Jakarta,Klikbatu.id – Mantap, Indonesia dan Kenya sedang melaksanakan pertemuan bilateral yang dikoordinasikan oleh Kementerian Koordinator Bidang Kemaritiman dan Investasi. Dalam pertemuan bilateral tersebut, Menko Marves Luhut B. Pandjaitan mengusulkan agar Indonesia dan Kenya berkolaborasi dalam mengelola sumber daya secara berkelanjutan, khususnya dalam meningkatkan nilai produk pertambangan melalui pengolahan hilirisasi.

Selain pengelolaan sumber daya, Menko Luhut juga mengusulkan beberapa isu, seperti pengembangan infrastruktur maupun transisi energi dan perdagangan komersial, seperti peternakan.

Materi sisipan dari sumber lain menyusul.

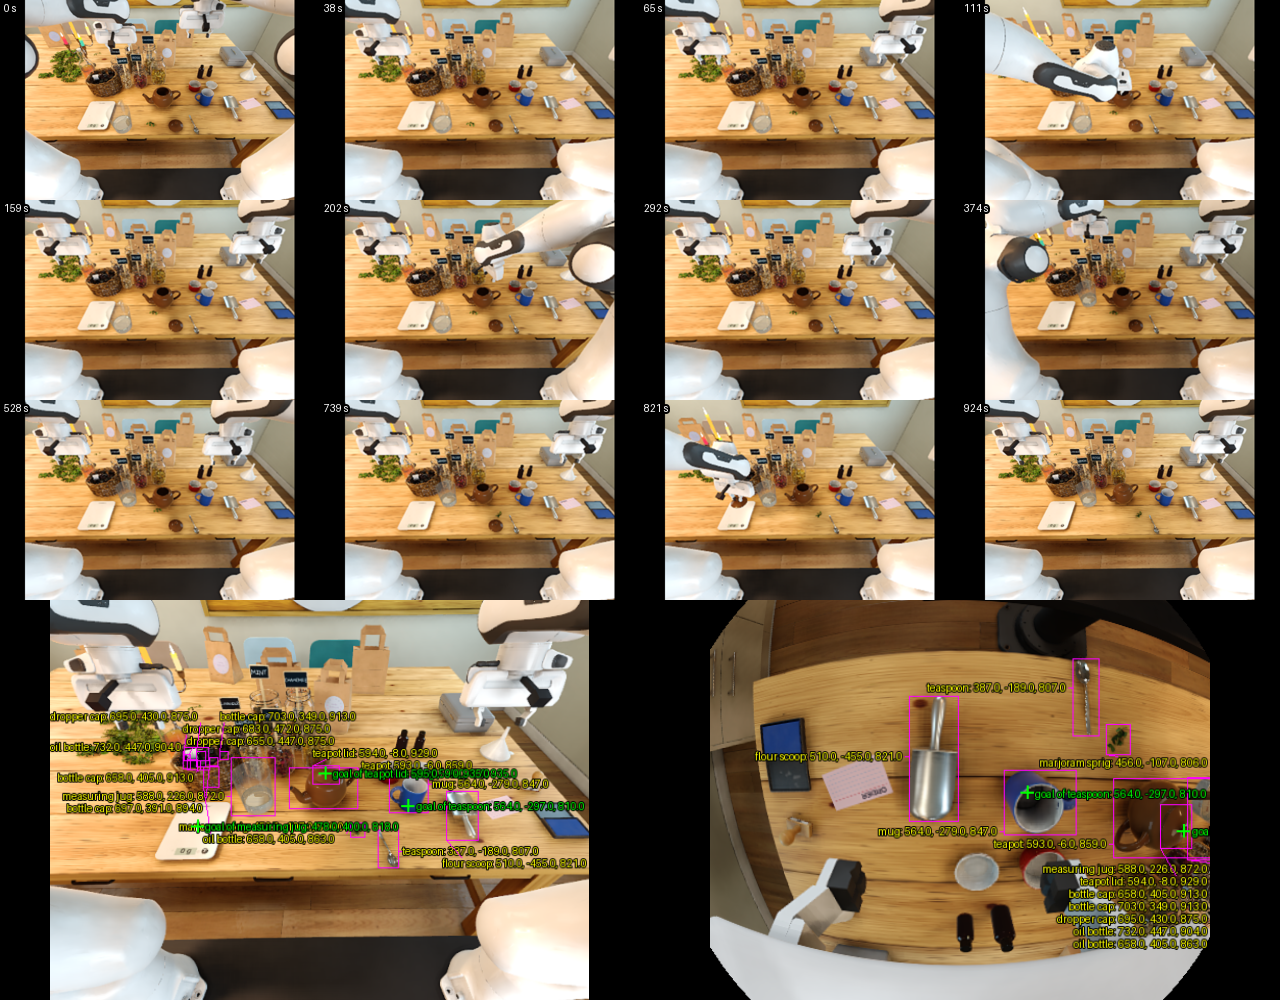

“Ya saya yakin kebijakan ini akan meningkat neraca perdagangan kita, menciptakan lebih banyak lapangan kerja, dan menguntungkan kedua negara,” ujar Menko Luhut saat membuka pertemuan bilateral Indonesia-Kenya di kantor Kemenko Marves pada Rabu (10-5-2023).

Pada pertemuan ini, Menko Luhut menjelaskan bahwa implementasi kebijakan hilirisasi selama ini terbukti memberikan kontribusi yang signifikan terhadap perekonomian Indonesia dengan meningkatkan nilai ekspor, memberikan kontribusi terhadap nilai PDB, memperbaiki neraca perdagangan, penyerapan tenaga kerja, serta mengembangkan pusat-pusat pertumbuhan baru di luar Jawa dengan tujuan untuk pemerataan pembangunan.

Selanjutnya, terkait pengembangan infrastruktur, rencananya Indonesia-Kenya akan menggunakan sistem digitalisasi khususnya untuk pengembangan pelabuhan. Menko Luhut mengatakan, bahwa Indonesia akan membantu Kenya untuk membantu dalam meningkatkan daya saing pelabuhan Mombasa dan menjadikannya sebagai pusat global di Afrika.

“Kami juga berkomitmen untuk memberikan beasiswa kepada 15 pejabat Kenya untuk membangun kapasitas dalam sistem manajemen pelabuhan yang berkelanjutan dan berbasis smart port di Indonesia,” tutur Menko Luhut.

Indonesia-Kenya juga akan berkomitmen agar dapat mempercepat transisi energi yang bersih, berkelanjutan, adil, terjangkau, dan inklusif, “Kami bersedia berkolaborasi dalam teknologi inovatif di sektor energi dan mendorong kerja sama, bantuan teknis, dan transfer teknologi,” kata Menko Luhut.

Sementara itu, terkait perdagangan ternak, Indonesia-Kenya telah sepakat bekerja sama dengan otoritas di Kenya untuk memastikan protokol kesehatan serta regulasi ekspor ternak. Menko Luhut setuju agar Indonesia-Kenya perlu mempercepat proses ini sehingga rencana ini agar segera dilaksanakan.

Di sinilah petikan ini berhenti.